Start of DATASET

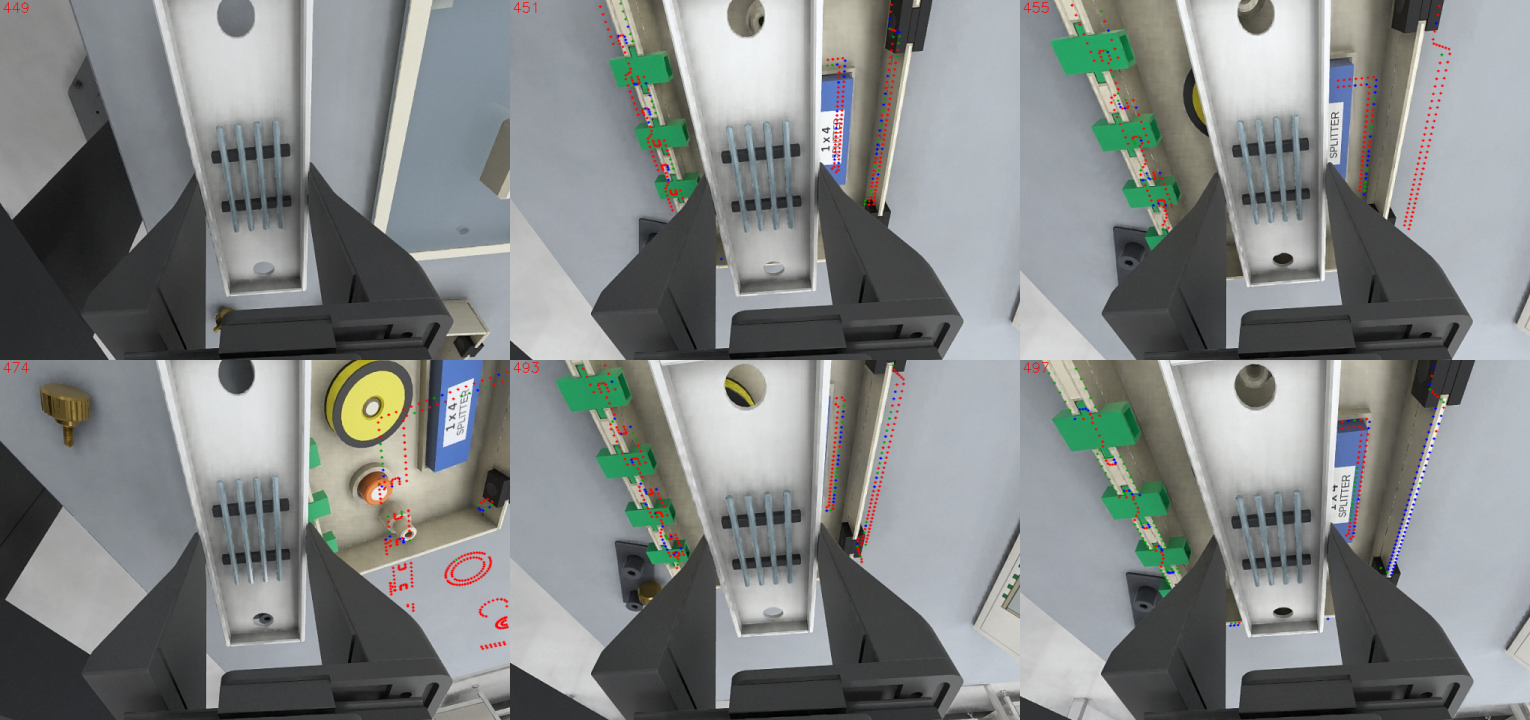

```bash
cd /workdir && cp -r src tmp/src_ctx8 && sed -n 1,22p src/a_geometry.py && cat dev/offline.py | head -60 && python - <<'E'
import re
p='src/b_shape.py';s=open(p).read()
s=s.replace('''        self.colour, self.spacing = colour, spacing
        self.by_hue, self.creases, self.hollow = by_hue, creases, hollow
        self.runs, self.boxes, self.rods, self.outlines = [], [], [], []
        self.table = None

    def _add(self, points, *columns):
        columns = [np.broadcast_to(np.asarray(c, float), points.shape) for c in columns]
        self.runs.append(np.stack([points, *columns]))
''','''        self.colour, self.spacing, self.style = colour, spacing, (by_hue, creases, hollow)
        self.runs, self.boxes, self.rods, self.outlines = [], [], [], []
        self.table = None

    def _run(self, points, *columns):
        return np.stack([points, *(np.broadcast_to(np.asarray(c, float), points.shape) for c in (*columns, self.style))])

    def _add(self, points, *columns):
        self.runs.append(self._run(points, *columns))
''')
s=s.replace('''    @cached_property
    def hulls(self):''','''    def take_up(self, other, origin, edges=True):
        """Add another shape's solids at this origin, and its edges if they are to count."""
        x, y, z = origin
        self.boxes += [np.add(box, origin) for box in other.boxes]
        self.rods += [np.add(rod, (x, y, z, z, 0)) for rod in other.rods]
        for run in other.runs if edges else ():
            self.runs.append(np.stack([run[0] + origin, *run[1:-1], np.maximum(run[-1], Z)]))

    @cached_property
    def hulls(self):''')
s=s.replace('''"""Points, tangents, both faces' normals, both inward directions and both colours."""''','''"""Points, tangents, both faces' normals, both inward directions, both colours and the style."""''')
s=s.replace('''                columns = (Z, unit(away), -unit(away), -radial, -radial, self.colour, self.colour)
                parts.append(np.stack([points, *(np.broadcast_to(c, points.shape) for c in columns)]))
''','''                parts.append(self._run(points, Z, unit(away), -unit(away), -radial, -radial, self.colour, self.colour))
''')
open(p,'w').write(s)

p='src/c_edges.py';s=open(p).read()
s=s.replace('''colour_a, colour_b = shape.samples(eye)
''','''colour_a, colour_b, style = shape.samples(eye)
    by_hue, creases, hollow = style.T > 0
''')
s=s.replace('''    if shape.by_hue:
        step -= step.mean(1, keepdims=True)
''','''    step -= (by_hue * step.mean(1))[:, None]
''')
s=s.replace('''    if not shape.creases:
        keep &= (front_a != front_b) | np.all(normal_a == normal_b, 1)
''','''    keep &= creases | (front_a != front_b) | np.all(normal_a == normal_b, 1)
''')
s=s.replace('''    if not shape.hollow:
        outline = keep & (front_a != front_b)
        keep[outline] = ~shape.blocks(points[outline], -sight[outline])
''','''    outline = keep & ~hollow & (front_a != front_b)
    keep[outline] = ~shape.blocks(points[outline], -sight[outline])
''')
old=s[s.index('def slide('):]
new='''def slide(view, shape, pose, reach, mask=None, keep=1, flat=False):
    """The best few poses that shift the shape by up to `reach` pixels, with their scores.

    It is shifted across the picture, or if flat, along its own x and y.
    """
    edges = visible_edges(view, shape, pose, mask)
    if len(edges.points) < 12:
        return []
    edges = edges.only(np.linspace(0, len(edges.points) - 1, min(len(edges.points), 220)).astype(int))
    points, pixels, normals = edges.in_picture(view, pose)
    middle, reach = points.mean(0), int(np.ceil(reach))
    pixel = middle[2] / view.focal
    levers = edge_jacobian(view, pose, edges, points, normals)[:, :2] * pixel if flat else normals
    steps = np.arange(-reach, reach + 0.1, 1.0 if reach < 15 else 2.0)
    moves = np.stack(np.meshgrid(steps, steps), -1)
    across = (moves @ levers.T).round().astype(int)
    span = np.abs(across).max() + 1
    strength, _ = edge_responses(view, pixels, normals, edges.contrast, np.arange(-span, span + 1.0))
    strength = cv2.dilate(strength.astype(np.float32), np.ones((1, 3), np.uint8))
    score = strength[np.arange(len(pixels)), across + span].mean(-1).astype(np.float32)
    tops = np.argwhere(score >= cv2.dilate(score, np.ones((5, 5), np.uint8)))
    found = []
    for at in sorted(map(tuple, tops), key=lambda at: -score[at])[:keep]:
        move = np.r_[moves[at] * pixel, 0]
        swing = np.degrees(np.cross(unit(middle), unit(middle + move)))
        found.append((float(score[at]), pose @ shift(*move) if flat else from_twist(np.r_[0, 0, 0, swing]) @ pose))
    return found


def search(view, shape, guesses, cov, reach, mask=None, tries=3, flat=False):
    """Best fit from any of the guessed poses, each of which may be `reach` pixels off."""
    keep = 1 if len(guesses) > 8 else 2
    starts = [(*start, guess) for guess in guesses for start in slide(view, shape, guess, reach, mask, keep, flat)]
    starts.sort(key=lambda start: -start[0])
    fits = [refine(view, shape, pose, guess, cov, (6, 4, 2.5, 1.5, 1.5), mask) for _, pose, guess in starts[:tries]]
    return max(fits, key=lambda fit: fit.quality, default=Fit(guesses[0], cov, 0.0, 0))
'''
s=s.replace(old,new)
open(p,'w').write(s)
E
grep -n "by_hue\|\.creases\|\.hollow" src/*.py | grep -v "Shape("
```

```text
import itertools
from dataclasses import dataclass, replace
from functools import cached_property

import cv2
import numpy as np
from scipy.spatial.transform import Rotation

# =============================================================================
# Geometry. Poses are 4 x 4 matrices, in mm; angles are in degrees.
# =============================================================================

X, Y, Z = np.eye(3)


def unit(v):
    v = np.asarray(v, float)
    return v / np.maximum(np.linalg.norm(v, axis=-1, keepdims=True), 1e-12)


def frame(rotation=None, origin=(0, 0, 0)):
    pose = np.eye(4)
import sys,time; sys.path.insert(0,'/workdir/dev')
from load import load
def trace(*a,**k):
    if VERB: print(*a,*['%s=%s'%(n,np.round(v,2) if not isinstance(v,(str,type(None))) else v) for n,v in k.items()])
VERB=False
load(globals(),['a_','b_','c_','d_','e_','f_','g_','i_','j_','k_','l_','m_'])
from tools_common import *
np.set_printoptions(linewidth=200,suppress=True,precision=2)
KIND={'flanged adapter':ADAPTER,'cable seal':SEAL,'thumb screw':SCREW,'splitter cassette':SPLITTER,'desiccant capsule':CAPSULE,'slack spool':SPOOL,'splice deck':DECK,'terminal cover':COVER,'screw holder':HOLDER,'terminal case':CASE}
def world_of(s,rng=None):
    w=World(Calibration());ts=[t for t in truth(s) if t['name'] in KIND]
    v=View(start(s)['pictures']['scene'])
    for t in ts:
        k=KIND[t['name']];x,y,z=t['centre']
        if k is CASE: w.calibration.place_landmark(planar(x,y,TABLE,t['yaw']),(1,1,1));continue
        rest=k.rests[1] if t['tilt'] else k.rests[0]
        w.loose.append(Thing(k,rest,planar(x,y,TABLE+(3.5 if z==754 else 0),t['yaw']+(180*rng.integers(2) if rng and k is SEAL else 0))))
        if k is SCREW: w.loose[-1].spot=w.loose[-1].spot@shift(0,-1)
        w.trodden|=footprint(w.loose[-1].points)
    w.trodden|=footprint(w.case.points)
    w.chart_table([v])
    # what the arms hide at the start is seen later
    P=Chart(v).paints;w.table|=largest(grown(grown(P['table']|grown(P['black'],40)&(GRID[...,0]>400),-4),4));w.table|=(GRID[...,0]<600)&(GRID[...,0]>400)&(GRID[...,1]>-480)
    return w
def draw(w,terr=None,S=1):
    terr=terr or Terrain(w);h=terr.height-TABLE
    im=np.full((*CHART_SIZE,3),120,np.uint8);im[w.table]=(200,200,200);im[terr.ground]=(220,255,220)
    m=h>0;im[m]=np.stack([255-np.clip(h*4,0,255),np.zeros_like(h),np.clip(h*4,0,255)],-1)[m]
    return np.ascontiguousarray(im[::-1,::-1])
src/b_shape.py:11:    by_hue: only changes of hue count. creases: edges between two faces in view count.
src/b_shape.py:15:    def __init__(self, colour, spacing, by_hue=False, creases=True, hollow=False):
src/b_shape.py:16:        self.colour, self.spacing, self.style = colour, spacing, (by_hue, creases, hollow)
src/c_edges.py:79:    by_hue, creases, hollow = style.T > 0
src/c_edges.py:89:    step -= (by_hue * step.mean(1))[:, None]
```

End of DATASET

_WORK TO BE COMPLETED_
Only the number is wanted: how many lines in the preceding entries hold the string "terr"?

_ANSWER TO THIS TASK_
3